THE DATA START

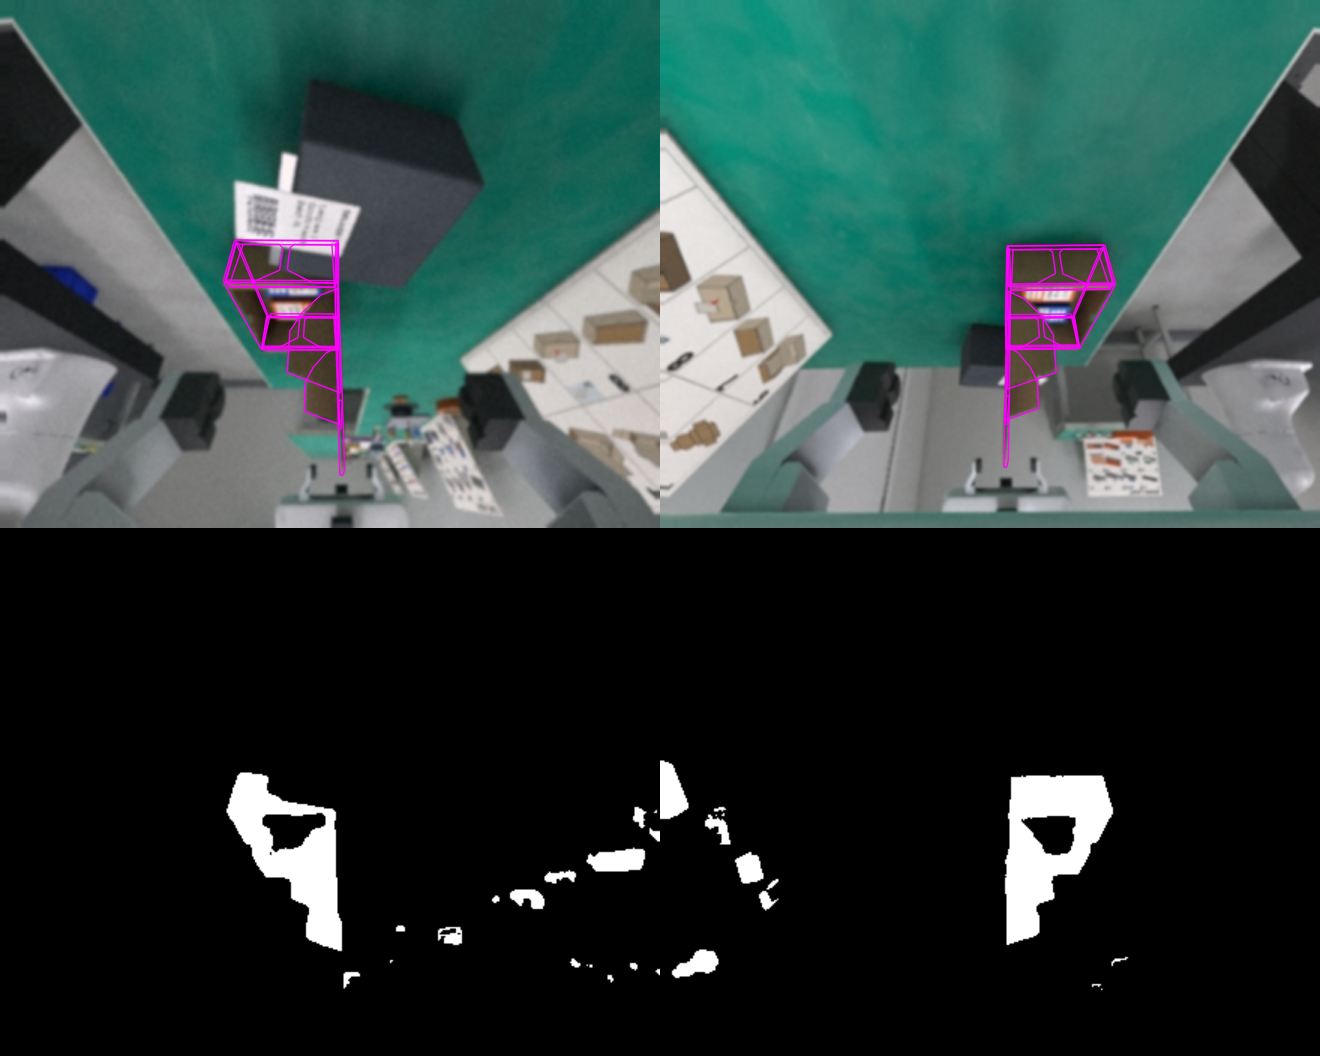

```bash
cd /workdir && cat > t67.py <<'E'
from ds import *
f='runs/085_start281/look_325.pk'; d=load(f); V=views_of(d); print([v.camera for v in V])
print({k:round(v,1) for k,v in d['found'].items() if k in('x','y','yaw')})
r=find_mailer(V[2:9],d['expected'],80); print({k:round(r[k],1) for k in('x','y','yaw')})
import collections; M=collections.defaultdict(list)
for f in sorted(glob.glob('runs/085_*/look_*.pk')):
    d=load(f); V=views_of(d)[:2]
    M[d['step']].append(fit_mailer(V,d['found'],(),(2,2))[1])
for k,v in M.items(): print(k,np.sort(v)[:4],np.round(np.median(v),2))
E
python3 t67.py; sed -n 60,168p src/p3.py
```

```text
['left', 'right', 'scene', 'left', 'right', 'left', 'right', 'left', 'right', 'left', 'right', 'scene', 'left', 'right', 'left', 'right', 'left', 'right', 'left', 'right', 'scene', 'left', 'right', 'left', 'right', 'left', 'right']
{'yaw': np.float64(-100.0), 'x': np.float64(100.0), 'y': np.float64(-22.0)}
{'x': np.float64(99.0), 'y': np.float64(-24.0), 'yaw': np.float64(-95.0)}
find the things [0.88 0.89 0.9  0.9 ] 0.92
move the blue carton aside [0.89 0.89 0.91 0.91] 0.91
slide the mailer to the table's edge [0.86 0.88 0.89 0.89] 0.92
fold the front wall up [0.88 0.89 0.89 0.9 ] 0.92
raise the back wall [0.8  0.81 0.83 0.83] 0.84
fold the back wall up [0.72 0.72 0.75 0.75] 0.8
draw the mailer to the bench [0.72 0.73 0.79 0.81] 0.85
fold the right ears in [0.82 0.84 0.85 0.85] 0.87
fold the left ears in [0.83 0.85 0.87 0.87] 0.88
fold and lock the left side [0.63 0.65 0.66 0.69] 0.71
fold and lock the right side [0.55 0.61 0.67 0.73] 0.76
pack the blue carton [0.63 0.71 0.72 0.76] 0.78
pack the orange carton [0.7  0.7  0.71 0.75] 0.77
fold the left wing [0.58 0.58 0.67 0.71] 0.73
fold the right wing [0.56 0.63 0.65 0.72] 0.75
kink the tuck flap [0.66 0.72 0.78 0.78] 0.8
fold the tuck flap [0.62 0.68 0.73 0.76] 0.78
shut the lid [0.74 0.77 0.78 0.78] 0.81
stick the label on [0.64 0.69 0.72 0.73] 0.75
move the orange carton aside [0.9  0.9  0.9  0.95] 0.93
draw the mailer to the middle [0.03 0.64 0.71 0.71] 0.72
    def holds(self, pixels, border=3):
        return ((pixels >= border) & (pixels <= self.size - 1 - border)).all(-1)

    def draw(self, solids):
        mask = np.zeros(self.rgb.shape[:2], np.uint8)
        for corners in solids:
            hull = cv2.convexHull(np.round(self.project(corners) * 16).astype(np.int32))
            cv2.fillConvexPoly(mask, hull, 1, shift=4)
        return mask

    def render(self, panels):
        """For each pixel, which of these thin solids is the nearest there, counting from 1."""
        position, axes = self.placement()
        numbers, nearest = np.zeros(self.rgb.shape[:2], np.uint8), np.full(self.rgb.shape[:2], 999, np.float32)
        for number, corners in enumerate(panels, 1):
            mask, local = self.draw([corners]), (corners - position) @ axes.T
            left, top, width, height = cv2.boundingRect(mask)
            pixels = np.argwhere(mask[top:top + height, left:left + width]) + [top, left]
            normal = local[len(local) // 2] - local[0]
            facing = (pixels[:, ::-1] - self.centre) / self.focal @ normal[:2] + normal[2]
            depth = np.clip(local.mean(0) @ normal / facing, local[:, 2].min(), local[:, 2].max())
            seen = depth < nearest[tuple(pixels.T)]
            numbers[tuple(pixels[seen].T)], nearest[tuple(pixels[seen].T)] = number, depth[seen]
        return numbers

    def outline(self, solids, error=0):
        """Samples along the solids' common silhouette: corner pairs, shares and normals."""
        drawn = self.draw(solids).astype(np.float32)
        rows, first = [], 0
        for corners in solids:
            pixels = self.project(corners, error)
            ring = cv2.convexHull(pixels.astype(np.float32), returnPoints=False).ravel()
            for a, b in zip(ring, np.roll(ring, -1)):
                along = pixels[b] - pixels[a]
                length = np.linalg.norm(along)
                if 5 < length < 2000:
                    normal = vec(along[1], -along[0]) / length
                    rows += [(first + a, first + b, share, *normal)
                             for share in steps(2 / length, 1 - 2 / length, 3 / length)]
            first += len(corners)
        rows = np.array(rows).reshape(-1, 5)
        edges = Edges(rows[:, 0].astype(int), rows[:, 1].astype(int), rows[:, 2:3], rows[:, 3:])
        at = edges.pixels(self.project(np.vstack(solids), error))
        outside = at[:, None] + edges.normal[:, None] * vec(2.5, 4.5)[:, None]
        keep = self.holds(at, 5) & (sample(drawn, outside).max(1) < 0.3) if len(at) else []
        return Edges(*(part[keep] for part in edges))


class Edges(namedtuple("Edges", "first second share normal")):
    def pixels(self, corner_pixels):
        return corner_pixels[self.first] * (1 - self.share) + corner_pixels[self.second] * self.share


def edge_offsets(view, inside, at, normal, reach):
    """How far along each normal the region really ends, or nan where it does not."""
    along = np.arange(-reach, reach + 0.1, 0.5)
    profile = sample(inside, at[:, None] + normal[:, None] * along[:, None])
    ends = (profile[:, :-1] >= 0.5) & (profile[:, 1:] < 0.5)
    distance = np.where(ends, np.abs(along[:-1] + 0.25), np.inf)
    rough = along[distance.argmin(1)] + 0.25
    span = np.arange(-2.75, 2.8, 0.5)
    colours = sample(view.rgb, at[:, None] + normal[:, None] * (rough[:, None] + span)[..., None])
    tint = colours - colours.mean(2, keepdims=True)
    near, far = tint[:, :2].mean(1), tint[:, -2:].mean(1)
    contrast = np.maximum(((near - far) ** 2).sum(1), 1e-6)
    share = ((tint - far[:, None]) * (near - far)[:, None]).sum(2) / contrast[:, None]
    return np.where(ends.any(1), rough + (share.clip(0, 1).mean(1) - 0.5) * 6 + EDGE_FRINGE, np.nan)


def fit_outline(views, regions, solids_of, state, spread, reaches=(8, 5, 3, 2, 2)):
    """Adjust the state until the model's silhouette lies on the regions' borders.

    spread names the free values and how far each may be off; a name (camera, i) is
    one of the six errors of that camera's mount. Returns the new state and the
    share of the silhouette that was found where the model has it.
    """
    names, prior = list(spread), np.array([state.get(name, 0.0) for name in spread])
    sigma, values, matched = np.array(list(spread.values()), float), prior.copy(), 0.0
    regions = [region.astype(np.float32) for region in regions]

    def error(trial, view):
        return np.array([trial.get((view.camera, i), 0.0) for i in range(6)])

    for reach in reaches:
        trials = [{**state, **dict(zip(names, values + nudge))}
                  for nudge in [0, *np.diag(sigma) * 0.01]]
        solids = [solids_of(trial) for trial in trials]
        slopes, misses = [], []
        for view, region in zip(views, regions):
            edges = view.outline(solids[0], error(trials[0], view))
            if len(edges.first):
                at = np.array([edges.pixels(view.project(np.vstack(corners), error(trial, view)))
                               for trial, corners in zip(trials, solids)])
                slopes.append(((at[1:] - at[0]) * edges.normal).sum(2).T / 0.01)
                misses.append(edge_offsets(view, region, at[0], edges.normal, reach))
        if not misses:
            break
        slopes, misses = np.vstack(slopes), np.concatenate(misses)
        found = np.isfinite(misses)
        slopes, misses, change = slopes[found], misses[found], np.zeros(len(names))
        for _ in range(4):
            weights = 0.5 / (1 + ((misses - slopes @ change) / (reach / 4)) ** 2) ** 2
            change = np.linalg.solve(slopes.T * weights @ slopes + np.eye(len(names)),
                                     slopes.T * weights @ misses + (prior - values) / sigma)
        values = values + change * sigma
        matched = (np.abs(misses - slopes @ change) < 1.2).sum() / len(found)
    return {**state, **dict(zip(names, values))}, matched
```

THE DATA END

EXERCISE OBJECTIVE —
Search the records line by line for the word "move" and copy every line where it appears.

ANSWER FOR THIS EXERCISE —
move the blue carton aside [0.89 0.89 0.91 0.91] 0.91
move the orange carton aside [0.9  0.9  0.9  0.95] 0.93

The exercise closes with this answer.